Martin A. M. Reijns^*, Ross D. Alexander, Michael P. Spiller and Jean D. Beggs

Wellcome Trust Centre for Cell Biology, University of Edinburgh, King's Buildings, Mayfield Road, Edinburgh EH9 3JR, UK

Author for correspondence (email: jbeggs{at}ed.ac.uk)

Accepted 14 May 2008

P-bodies are cytoplasmic foci that are sites of mRNA degradation and translational repression. It is not known what causes the accumulation of RNA-degradation factors in P-bodies, although RNA is required.

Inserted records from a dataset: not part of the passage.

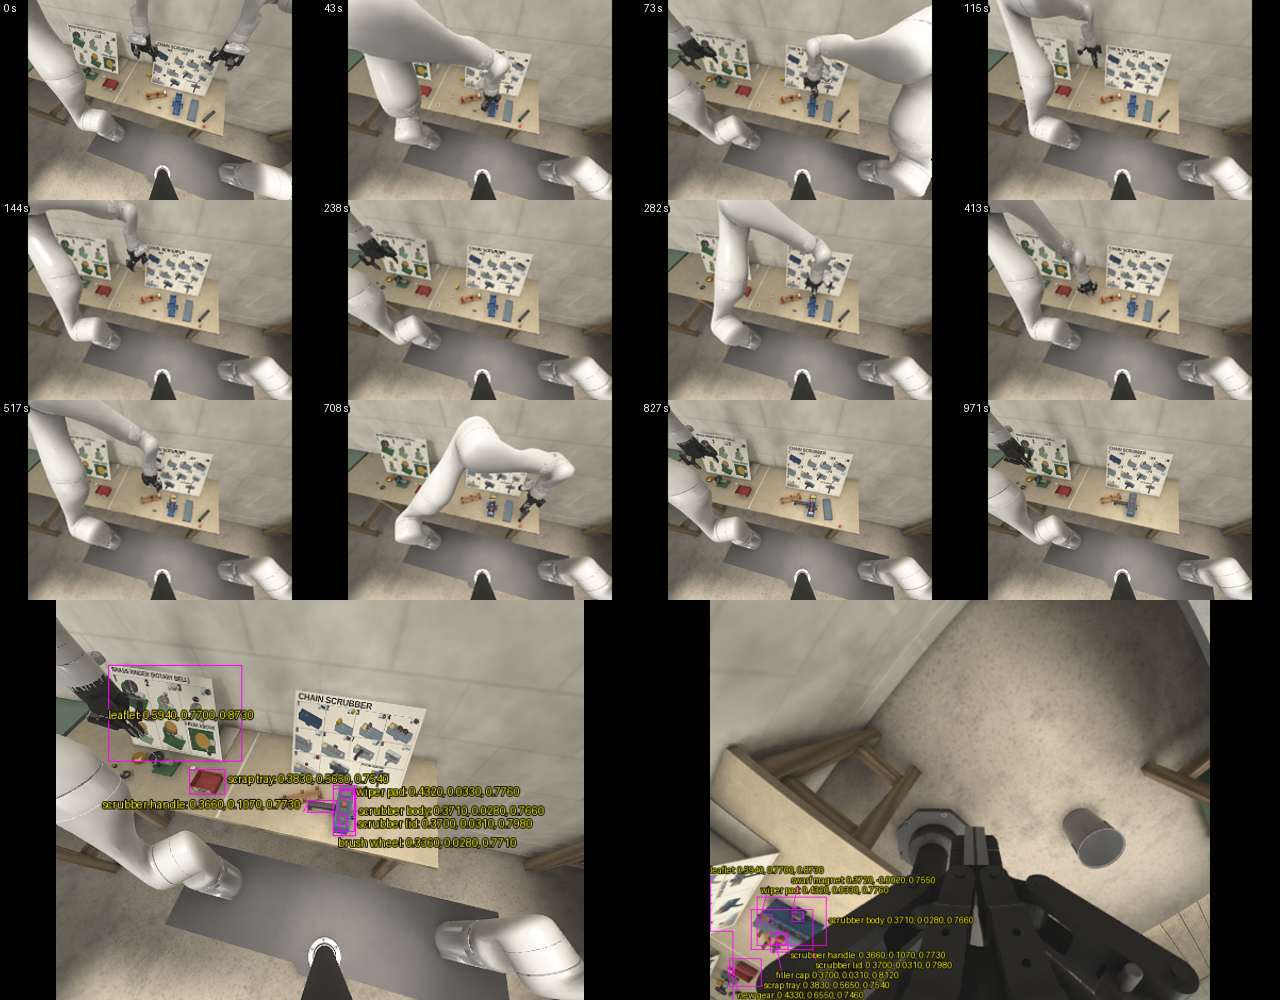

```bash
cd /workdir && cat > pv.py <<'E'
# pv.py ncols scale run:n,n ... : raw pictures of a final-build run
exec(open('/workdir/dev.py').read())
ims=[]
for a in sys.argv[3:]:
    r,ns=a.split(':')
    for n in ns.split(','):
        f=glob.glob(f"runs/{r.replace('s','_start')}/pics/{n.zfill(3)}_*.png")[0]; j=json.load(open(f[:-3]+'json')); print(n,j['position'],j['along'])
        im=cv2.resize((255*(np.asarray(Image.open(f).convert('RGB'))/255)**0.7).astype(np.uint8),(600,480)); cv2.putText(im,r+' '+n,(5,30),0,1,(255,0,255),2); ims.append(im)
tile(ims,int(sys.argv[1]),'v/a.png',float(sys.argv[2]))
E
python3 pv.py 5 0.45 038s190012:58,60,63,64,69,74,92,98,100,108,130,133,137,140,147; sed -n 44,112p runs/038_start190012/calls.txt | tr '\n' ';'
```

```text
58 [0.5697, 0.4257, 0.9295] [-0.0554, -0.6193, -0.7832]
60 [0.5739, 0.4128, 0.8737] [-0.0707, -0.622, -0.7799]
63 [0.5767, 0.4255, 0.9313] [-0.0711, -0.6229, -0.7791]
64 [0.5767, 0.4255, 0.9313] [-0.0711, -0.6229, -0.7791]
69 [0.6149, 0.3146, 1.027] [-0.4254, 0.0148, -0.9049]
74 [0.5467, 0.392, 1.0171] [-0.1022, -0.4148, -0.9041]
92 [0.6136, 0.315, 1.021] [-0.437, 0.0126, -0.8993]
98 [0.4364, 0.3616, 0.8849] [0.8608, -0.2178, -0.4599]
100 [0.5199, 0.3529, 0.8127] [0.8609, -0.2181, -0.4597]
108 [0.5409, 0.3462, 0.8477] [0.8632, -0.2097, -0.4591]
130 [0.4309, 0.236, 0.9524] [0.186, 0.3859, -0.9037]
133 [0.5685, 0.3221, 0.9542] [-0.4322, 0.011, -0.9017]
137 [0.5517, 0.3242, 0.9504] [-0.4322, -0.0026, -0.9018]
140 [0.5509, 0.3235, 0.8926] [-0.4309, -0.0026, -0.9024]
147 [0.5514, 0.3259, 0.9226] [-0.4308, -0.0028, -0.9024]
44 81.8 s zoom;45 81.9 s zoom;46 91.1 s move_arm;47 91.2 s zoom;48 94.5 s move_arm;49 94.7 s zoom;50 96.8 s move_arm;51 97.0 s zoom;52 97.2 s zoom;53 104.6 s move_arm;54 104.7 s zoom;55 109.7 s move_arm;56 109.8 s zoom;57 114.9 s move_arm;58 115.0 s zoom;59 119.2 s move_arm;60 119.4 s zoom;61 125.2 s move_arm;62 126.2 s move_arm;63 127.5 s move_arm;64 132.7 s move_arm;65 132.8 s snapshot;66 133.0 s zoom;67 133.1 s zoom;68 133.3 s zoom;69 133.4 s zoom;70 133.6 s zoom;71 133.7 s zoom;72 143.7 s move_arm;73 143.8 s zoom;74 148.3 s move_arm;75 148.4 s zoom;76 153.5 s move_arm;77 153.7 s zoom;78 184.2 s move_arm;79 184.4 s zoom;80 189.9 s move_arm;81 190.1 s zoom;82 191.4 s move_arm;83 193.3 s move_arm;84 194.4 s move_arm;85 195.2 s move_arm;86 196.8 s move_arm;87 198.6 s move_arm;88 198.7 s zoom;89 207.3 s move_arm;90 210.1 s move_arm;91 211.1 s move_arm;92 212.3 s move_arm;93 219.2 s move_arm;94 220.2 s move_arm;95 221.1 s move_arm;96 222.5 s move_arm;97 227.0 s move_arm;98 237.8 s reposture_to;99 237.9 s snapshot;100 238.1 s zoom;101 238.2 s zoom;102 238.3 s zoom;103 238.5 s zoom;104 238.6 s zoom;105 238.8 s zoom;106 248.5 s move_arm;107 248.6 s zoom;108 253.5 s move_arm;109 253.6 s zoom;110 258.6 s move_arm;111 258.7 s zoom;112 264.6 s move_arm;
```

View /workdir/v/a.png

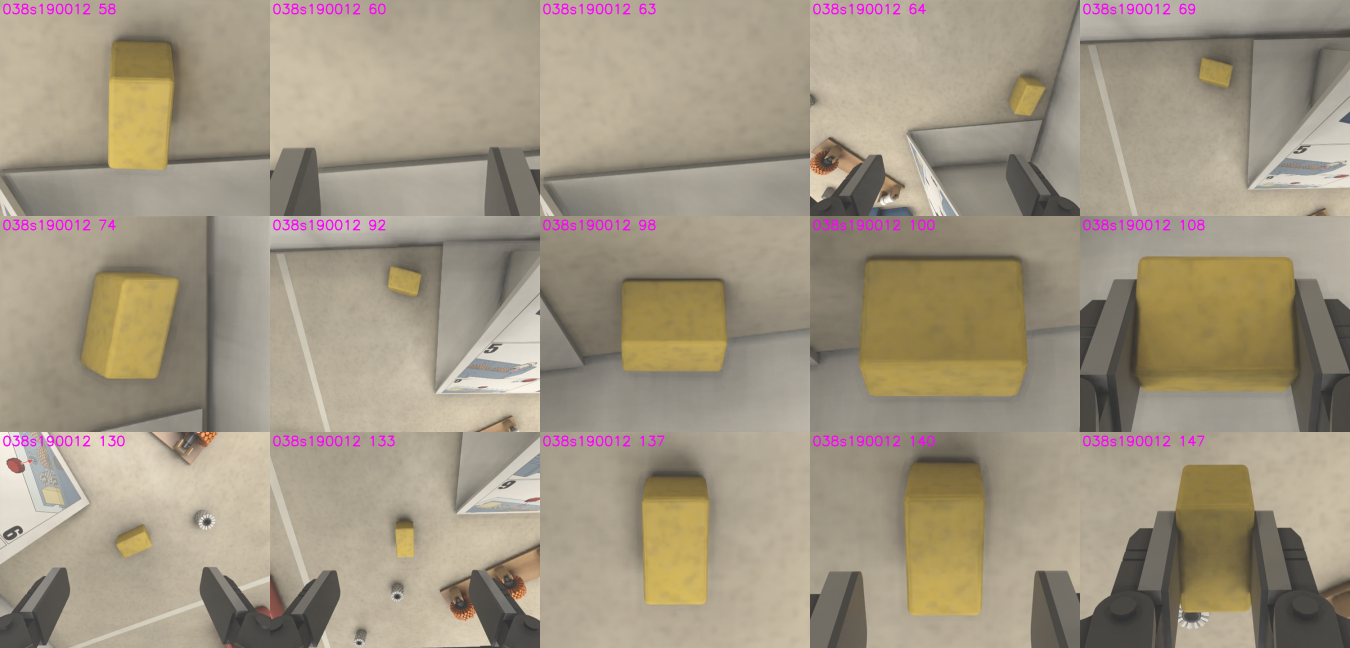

The yeast Lsm1-7p complex (comprising Lsm1p to Lsm7p) is recruited to P-bodies under certain stress conditions. It is required for efficient decapping and degradation of mRNAs, but not for the assembly of P-bodies. Here we show that the Lsm4p subunit and its asparagine-rich C-terminus are prone to aggregation, and that this tendency to aggregate promotes efficient accumulation of Lsm1-7p in P-bodies. The presence of glutamine- and/or asparagine-rich (Q/N-rich) regions in other P-body components suggests a more general role for aggregation-prone residues in P-body localization and assembly. This is supported by reduced P-body accumulation of Ccr4p, Pop2p and Dhh1p after deletion of these domains, and by the observed aggregation of the Q/N-rich region from Ccr4p.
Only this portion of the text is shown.